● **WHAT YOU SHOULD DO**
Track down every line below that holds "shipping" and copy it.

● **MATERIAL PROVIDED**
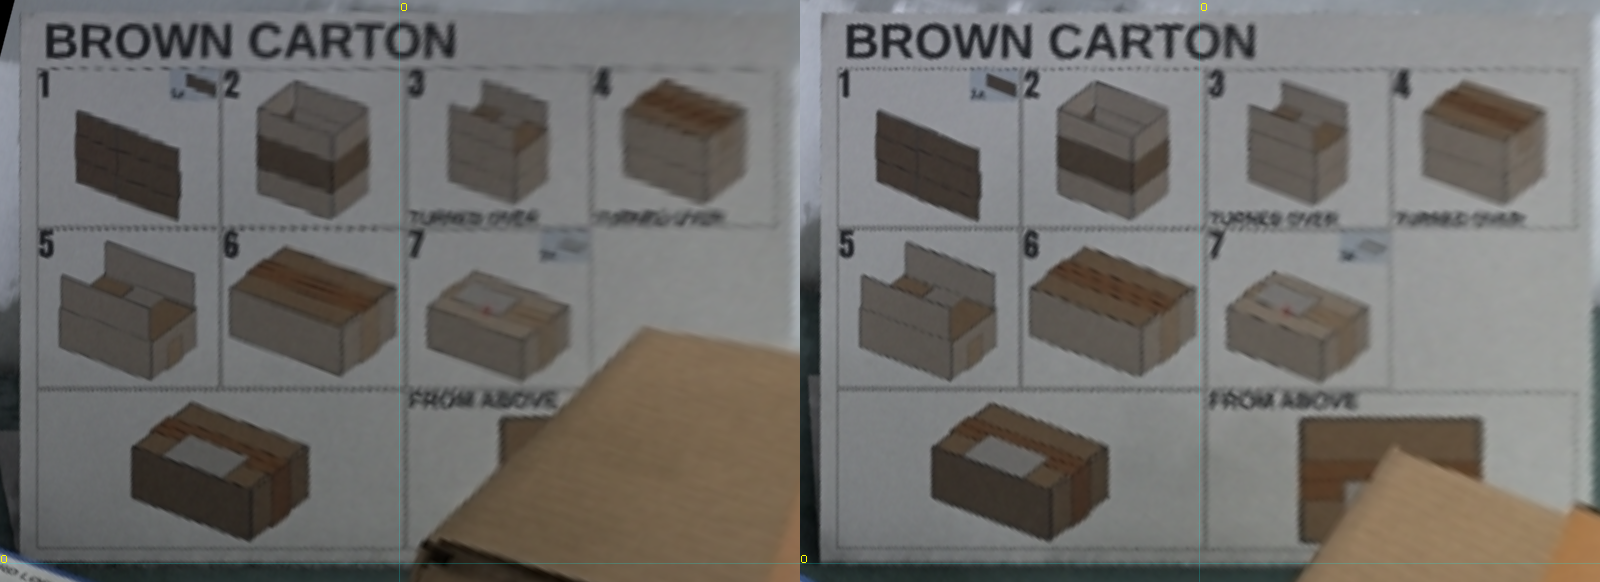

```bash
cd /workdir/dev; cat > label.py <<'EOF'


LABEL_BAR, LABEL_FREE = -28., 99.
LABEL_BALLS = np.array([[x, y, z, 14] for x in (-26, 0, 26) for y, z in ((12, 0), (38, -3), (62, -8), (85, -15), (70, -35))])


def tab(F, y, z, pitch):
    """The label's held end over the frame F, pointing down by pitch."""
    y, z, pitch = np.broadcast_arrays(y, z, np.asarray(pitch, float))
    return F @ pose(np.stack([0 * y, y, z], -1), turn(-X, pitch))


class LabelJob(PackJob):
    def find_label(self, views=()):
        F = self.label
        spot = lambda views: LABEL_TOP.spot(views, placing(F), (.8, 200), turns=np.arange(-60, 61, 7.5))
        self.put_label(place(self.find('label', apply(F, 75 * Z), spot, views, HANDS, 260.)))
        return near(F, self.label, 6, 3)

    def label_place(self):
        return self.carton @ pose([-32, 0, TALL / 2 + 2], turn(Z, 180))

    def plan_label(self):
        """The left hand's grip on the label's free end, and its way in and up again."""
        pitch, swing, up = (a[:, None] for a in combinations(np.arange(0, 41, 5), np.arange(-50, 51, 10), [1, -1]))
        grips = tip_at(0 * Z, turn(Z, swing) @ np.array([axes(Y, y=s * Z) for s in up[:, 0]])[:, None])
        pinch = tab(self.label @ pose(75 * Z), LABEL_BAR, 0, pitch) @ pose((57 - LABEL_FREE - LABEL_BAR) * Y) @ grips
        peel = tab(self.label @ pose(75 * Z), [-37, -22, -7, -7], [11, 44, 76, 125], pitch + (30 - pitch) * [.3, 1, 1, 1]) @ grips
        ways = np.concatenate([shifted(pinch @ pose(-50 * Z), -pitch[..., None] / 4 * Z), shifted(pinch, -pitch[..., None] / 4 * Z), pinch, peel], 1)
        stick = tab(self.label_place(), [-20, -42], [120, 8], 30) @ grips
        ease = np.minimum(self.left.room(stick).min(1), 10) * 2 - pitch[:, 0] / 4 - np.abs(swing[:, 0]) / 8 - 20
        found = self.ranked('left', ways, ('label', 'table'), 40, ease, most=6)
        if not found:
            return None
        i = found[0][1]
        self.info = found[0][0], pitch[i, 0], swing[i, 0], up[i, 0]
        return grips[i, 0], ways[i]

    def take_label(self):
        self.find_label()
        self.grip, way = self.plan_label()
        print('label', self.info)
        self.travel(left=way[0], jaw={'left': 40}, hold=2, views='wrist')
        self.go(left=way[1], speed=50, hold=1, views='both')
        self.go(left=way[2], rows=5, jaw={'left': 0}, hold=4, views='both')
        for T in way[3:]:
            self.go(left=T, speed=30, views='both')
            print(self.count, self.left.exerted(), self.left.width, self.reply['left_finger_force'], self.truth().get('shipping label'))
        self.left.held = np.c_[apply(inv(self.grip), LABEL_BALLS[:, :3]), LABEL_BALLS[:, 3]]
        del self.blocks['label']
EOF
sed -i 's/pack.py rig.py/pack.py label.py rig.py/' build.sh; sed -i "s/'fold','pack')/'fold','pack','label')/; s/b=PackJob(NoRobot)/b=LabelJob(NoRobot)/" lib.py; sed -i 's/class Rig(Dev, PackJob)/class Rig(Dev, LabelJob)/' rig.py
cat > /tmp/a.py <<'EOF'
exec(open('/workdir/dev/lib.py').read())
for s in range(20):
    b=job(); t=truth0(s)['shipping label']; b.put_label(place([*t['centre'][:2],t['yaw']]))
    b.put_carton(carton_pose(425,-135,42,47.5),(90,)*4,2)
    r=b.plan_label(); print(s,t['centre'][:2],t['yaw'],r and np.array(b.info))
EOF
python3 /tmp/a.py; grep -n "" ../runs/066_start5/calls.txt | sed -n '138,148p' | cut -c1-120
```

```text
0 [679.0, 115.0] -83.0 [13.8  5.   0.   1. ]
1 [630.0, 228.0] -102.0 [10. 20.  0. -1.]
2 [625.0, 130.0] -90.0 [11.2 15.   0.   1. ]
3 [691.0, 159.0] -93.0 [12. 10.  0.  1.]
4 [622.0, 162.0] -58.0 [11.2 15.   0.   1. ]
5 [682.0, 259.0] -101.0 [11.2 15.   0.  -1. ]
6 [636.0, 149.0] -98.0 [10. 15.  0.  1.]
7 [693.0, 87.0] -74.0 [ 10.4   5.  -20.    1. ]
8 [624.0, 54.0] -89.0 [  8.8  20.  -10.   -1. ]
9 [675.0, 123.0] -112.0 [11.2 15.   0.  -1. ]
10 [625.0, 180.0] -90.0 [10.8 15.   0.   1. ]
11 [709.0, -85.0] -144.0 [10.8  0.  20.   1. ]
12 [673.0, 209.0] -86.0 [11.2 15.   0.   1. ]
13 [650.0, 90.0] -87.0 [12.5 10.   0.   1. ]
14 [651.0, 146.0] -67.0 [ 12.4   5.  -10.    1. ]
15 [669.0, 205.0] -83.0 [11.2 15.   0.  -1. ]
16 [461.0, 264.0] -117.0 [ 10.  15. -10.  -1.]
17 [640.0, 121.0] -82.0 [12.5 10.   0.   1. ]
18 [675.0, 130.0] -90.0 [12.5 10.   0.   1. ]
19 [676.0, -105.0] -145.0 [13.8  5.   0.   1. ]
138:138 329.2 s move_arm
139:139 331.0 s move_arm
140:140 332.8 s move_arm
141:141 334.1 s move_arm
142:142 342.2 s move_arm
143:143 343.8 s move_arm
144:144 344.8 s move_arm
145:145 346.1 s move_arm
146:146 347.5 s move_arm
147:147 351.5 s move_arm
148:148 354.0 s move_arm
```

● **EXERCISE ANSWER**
            print(self.count, self.left.exerted(), self.left.width, self.reply['left_finger_force'], self.truth().get('shipping label'))
    b=job(); t=truth0(s)['shipping label']; b.put_label(place([*t['centre'][:2],t['yaw']]))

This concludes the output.